タグ別アーカイブ: LWRP

AttributesにHashを使いたくなったらLWRPにしろ(Chef)

本日の反省文です。ご査収ください。

 

元々、Cookbookを書く時に、

「AttributesにHashを使いたくなったらLWRPにしろ」

というオレオレルールがありました。

 

これは、Cookbookの再利用性を確保して見通しよくするために、

なんとなく決めた自分なりの基準の一つだったのですが、

今日(2014.10.09)、それを破った手抜きCookbookで問題が起きましたorz

 

Chefにはattributesを定義できる場所が色々ありますが、

それらはざっくり言うと以下の様な感じで扱われます。

(ソースを流し見して把握しただけなので、間違いがあるかもしれません。また、説明しやすいように若干正確な挙動とは異なっています。)

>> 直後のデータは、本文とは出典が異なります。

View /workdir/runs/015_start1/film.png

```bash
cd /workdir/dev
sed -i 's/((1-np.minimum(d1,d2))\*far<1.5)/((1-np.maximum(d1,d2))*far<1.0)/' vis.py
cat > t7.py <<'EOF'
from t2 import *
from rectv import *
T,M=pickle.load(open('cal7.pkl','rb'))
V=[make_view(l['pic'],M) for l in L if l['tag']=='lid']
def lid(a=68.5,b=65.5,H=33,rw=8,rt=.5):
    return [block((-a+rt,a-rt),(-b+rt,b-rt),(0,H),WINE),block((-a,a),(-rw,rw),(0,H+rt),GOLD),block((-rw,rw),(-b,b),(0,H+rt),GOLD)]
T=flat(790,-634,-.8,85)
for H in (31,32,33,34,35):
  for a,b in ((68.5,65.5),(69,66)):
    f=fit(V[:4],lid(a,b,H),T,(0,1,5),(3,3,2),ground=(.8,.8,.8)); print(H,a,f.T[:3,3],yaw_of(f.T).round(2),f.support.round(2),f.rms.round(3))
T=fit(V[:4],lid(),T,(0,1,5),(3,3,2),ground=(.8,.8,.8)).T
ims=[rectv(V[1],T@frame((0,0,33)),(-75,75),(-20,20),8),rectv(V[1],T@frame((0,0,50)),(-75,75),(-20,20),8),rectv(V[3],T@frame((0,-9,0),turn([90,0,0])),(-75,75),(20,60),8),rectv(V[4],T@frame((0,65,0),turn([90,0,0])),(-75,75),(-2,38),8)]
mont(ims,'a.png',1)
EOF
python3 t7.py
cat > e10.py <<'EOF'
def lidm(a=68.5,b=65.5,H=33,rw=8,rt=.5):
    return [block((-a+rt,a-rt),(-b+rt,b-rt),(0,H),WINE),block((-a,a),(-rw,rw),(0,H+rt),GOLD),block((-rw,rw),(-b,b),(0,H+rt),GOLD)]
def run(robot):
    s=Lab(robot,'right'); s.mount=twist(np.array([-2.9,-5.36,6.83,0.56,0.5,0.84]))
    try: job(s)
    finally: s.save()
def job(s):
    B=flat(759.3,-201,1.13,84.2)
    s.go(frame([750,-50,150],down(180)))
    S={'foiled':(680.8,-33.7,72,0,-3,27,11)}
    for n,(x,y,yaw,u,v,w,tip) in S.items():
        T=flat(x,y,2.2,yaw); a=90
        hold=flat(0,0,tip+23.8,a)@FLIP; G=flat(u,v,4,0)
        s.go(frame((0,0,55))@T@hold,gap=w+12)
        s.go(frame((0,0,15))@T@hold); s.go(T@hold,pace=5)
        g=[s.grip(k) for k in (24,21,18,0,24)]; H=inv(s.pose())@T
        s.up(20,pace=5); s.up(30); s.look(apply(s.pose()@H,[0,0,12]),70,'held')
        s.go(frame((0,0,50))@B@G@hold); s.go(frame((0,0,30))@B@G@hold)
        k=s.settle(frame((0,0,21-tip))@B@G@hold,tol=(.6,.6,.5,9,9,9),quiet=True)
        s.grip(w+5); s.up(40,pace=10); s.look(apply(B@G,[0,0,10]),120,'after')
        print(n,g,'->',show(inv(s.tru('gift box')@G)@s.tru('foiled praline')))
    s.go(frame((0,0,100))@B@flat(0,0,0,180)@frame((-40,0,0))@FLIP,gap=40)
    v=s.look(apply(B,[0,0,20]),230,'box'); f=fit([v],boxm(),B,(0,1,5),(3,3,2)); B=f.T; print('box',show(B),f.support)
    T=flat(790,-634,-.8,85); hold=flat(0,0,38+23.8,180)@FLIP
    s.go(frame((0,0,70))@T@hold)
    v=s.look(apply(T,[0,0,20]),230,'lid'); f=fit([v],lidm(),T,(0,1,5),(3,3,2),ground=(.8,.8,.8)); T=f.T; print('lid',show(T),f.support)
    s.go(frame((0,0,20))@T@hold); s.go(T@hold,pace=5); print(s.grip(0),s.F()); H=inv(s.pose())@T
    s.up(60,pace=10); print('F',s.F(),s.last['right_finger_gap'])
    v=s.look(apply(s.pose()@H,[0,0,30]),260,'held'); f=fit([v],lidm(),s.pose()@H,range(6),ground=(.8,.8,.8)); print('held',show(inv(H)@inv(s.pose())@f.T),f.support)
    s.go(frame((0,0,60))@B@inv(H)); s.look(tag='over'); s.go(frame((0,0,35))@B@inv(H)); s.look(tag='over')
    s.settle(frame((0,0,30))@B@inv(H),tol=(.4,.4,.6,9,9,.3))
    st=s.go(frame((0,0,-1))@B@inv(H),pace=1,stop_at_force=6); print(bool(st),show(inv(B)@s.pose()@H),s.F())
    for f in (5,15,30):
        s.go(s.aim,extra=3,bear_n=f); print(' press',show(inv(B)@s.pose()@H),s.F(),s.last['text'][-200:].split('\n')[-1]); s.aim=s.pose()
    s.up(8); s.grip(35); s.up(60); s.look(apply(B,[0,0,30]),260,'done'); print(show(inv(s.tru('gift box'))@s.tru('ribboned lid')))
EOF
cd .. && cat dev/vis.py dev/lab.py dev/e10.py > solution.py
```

  1. それぞれで定義されているattributesをHash化する(というかそもそもHashみたいな感じ)
  2. それぞれのHashをそれぞれ末端まで再帰的にmergeする
  3. Hashの末端で被った部分は優先順位に応じて上書きする

参考までに該当箇所のソース

 

問題は上記の2の部分で、

nodesやらrolesやらenvironmentsで定義したattributesの中にHashがあると、

それは「末端」ではないので、上書きではなくmergeされてしまいます。

 

つまり、上書きしたつもりがmergeされていて、

Cookbookのデフォルトとenvironmentsで定義した値が合わさって、

余計な設定が入ってしまったのです。

 

補足:

Cookbokkを書き直さずに上書きさせたい場合は、

override attributesに定義すると、とりあえず上手く行きます。

 

ということで、最後にもう一度…

「AttributesにHashを使いたくなったらLWRPにしろ」

 

手抜きは本当に(・A・)イクナイ!!

 


Windows向けのChefカスタムリソース(LWRP)を作ってみた

作ったのは以下の2つです。

WindowsだとTest-kitchen+Serverspecで良い感じにテストできないので、VirtualBoxとEC2で手動による動作確認はしてますが、動かないケースがあるかもしれません(;´Д`)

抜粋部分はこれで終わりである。